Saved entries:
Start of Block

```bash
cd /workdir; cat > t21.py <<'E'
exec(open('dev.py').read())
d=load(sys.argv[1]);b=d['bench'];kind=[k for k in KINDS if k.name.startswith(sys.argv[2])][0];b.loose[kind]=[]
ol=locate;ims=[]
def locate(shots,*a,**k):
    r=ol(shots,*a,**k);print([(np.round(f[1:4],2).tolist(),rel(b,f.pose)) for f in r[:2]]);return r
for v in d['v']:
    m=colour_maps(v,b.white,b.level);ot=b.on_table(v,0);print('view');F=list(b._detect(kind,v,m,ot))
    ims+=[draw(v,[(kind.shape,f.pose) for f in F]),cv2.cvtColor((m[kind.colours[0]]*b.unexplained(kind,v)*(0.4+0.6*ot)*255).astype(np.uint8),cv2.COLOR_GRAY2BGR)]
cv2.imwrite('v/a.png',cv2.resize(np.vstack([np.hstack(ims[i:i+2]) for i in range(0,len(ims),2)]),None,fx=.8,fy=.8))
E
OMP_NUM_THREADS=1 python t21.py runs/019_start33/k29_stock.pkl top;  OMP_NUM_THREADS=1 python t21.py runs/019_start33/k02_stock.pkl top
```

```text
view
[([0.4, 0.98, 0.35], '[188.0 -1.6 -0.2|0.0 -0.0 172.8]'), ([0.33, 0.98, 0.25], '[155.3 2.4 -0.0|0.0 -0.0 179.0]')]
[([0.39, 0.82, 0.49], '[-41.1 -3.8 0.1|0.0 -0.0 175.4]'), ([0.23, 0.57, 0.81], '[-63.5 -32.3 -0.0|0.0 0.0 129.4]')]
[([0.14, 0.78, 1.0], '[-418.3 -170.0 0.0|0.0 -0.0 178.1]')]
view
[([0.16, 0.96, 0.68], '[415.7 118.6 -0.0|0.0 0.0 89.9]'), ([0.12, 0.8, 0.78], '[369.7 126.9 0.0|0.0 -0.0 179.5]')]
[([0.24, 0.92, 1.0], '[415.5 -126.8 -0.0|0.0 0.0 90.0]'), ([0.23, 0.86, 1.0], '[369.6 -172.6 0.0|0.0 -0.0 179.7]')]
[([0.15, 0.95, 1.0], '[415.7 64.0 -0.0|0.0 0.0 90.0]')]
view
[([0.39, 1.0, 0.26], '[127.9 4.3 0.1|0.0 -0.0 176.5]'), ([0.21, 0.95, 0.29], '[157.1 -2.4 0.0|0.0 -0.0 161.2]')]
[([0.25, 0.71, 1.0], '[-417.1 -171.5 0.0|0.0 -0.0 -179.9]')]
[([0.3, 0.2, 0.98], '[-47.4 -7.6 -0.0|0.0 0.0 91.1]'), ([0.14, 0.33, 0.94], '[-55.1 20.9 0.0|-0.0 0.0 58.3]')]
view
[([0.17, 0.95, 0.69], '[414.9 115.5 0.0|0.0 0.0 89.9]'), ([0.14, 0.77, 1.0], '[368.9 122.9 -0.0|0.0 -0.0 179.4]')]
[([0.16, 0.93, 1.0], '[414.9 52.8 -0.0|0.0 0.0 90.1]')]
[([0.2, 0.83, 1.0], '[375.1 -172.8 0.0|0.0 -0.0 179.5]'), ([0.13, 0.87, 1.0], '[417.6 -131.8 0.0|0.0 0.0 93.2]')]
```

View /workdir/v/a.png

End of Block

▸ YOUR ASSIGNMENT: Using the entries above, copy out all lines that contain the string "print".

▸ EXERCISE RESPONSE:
    r=ol(shots,*a,**k);print([(np.round(f[1:4],2).tolist(),rel(b,f.pose)) for f in r[:2]]);return r
    m=colour_maps(v,b.white,b.level);ot=b.on_table(v,0);print('view');F=list(b._detect(kind,v,m,ot))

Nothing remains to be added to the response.